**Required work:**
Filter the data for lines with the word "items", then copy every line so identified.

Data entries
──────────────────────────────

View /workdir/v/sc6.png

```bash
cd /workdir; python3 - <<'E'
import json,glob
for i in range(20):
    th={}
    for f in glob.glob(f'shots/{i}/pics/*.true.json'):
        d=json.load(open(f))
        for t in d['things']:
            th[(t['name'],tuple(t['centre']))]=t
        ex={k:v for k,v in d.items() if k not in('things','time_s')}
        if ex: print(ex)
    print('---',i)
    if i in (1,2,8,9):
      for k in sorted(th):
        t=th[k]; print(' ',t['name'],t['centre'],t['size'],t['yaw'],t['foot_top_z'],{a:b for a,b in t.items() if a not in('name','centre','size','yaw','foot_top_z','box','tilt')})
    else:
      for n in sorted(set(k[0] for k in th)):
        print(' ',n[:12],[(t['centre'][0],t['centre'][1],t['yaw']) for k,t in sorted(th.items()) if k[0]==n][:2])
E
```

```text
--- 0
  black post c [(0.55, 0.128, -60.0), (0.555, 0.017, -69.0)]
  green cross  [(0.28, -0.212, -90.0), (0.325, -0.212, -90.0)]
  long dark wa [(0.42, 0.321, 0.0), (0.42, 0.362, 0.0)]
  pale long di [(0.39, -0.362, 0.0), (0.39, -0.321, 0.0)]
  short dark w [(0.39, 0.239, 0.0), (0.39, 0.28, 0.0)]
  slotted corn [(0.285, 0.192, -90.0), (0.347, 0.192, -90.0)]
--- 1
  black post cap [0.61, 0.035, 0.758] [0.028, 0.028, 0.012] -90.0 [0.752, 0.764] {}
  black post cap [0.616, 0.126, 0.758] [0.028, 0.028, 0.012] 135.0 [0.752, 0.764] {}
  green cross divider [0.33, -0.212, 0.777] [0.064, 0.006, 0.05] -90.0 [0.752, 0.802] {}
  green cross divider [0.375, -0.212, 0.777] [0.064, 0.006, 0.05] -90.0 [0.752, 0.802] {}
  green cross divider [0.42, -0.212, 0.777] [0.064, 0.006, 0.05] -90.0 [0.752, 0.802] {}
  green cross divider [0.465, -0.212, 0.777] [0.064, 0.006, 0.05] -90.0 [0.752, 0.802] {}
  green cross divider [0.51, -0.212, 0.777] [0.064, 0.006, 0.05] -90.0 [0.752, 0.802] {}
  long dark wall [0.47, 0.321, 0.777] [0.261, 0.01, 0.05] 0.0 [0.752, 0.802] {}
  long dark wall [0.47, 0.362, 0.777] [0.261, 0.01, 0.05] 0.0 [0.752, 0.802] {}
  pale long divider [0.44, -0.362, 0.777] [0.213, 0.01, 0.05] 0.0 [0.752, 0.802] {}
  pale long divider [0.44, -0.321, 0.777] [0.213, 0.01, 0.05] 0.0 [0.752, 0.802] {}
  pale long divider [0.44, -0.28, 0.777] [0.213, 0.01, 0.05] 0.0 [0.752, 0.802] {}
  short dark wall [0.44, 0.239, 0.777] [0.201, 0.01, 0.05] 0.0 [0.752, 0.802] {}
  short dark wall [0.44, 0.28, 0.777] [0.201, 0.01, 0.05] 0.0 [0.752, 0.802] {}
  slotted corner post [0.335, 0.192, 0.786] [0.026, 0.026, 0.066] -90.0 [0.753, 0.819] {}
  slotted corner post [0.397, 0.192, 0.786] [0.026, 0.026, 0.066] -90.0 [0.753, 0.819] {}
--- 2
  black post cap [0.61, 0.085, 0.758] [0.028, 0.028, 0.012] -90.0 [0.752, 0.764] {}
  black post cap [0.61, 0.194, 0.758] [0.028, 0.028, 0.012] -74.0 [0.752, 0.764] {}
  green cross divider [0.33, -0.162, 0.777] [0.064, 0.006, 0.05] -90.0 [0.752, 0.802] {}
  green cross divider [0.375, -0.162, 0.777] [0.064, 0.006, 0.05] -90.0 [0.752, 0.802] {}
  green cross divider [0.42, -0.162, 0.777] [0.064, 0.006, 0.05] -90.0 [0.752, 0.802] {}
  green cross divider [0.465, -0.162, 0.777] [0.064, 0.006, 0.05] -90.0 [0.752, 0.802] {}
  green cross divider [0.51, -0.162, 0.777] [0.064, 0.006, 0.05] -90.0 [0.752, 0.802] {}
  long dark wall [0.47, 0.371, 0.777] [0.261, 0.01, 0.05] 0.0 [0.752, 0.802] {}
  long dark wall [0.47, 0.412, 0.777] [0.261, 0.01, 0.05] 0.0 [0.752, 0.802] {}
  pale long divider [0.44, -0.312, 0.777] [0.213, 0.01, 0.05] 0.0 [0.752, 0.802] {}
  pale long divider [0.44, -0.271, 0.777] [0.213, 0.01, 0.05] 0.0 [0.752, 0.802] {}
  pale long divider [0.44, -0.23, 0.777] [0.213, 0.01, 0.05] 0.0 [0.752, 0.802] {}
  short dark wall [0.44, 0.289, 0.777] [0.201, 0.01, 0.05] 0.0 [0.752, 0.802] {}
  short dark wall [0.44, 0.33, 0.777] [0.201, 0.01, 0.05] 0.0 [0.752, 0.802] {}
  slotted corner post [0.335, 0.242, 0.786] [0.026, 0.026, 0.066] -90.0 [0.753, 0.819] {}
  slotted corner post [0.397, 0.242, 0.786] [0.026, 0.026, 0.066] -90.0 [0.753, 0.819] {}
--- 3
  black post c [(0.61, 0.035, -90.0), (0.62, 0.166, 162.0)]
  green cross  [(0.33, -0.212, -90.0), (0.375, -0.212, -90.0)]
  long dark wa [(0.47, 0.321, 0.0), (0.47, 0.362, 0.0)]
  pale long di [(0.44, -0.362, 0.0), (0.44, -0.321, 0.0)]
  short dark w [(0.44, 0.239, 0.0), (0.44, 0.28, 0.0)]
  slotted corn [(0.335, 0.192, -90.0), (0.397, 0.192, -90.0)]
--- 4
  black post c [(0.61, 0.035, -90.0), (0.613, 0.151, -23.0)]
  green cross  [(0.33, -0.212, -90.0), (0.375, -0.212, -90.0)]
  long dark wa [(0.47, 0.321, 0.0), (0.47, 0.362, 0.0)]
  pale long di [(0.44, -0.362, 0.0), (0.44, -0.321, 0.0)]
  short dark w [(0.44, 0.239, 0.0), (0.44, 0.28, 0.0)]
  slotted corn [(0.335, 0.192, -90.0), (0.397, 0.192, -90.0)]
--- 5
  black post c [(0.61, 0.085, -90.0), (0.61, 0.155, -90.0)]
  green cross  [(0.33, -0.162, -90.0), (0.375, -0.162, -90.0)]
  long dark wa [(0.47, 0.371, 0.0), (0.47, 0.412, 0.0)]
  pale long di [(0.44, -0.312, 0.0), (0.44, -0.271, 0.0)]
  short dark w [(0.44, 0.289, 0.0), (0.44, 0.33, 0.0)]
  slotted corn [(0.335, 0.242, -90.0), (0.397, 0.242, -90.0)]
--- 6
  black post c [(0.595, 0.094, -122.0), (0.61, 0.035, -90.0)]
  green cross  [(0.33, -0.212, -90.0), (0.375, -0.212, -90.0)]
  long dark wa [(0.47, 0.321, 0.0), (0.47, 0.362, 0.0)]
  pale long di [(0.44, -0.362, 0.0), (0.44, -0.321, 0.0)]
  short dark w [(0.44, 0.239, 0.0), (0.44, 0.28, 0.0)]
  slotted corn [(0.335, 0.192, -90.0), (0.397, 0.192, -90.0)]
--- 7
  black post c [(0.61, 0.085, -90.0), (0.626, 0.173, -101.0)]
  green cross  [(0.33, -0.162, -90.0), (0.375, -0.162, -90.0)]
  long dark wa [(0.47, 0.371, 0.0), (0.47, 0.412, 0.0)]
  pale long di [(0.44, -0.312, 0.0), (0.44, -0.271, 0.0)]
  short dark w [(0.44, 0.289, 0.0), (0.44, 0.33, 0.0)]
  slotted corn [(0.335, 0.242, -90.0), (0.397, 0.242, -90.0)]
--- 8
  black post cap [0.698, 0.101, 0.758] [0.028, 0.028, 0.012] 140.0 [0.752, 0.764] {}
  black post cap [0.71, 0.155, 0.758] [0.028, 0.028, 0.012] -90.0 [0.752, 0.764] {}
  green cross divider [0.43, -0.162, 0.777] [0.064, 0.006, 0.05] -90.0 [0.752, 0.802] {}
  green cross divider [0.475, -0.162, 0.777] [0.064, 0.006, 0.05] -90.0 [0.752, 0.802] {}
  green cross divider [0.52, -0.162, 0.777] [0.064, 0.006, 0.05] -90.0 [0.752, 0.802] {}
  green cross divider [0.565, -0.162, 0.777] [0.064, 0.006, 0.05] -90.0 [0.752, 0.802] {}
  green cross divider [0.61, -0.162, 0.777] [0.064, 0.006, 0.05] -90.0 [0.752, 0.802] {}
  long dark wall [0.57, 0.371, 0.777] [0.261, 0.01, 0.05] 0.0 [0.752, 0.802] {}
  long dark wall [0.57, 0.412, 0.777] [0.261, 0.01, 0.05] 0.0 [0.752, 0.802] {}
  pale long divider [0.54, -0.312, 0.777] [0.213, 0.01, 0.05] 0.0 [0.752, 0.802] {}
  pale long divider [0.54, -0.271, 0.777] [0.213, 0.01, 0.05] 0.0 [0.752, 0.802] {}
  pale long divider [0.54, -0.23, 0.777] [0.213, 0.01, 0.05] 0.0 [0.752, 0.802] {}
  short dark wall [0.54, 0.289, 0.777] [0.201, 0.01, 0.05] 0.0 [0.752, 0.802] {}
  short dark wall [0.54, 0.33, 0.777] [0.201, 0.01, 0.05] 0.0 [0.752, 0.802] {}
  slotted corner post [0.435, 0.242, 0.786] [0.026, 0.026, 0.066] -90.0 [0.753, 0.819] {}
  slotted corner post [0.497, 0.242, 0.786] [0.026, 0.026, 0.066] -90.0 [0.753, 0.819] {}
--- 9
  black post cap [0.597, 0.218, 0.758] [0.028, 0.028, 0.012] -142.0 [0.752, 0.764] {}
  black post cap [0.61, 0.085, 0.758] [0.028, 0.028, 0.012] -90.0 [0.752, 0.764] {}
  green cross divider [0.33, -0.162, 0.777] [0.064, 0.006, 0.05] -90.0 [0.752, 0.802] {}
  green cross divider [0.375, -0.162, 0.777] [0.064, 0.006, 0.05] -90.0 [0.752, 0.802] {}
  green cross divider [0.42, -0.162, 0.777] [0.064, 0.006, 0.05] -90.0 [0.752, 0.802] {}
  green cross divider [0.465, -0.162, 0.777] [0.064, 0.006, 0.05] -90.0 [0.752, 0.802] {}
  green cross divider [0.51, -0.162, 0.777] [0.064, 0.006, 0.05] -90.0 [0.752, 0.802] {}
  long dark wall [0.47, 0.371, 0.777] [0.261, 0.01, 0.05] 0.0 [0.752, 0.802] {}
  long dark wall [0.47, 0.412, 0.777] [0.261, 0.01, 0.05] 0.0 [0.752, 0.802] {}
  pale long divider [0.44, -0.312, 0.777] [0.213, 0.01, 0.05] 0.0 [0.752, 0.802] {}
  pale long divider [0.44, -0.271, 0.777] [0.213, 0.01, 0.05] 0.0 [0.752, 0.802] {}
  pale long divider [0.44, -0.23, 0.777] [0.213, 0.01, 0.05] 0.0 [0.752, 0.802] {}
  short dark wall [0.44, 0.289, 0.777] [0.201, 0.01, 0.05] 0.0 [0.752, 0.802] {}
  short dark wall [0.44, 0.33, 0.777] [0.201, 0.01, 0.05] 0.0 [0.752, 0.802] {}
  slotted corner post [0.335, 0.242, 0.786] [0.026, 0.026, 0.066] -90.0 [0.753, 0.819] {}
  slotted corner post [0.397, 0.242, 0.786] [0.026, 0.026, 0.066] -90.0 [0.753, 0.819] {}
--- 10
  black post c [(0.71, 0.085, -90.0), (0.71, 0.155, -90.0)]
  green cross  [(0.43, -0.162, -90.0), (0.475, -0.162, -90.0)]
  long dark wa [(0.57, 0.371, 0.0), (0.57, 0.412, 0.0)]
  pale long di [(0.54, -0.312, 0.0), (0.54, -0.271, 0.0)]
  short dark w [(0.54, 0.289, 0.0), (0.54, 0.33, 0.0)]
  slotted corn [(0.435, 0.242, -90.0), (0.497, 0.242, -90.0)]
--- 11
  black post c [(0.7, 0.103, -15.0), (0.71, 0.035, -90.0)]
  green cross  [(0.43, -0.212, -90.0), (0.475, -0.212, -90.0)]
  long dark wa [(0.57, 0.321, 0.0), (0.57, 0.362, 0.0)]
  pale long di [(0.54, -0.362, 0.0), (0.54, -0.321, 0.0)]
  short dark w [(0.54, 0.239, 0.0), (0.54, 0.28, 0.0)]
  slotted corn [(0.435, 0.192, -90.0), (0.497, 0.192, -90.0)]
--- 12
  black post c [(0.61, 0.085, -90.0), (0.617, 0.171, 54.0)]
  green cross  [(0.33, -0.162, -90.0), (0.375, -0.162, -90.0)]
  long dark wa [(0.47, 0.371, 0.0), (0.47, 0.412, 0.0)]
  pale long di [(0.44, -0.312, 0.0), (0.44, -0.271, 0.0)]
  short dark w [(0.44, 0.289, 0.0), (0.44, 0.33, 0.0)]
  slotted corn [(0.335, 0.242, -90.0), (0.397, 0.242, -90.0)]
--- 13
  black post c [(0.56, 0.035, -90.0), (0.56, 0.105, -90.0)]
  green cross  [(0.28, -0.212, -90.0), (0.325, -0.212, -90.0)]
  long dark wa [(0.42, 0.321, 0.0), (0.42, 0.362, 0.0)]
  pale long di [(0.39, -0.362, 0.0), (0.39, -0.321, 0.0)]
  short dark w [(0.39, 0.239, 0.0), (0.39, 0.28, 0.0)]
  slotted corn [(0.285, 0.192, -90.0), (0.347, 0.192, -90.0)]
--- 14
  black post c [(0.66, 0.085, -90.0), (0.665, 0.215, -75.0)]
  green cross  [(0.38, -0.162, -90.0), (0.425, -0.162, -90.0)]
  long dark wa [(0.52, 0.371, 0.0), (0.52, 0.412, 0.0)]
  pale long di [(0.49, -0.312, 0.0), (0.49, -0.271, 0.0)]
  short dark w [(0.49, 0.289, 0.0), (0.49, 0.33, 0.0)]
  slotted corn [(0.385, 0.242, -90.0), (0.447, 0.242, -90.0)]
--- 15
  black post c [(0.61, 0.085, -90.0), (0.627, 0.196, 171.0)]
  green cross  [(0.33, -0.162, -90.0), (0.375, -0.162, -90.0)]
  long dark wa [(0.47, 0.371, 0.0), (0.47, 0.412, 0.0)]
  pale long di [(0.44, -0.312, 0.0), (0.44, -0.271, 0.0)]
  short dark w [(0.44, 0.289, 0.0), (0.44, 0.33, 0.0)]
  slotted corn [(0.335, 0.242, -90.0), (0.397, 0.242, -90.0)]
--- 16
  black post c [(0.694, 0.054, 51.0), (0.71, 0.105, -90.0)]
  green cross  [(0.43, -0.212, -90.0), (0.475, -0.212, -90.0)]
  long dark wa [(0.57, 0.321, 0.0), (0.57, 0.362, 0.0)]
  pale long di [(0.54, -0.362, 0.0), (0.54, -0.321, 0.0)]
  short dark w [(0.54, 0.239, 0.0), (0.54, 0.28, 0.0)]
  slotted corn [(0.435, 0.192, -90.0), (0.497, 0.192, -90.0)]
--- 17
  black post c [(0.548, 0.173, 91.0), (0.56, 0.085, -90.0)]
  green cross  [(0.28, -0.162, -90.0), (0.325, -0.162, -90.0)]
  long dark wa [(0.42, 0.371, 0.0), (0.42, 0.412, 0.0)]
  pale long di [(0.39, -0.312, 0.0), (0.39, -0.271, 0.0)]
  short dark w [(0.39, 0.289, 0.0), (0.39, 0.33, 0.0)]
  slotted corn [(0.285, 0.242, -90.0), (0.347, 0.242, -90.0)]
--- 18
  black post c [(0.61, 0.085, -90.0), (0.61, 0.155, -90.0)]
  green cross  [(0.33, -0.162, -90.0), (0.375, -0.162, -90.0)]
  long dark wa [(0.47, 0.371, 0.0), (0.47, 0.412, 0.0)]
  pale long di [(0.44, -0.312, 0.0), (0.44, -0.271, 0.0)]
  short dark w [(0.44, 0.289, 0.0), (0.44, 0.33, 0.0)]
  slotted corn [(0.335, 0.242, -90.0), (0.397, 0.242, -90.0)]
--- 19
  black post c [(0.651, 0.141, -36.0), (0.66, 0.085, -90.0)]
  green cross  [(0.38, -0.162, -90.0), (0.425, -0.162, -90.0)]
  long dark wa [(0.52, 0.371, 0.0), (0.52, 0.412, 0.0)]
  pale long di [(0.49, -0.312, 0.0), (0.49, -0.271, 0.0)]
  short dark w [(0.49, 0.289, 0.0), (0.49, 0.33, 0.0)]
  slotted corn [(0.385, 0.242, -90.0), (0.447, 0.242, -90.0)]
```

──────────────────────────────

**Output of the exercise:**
        ex={k:v for k,v in d.items() if k not in('things','time_s')}
        t=th[k]; print(' ',t['name'],t['centre'],t['size'],t['yaw'],t['foot_top_z'],{a:b for a,b in t.items() if a not in('name','centre','size','yaw','foot_top_z','box','tilt')})
        print(' ',n[:12],[(t['centre'][0],t['centre'][1],t['yaw']) for k,t in sorted(th.items()) if k[0]==n][:2])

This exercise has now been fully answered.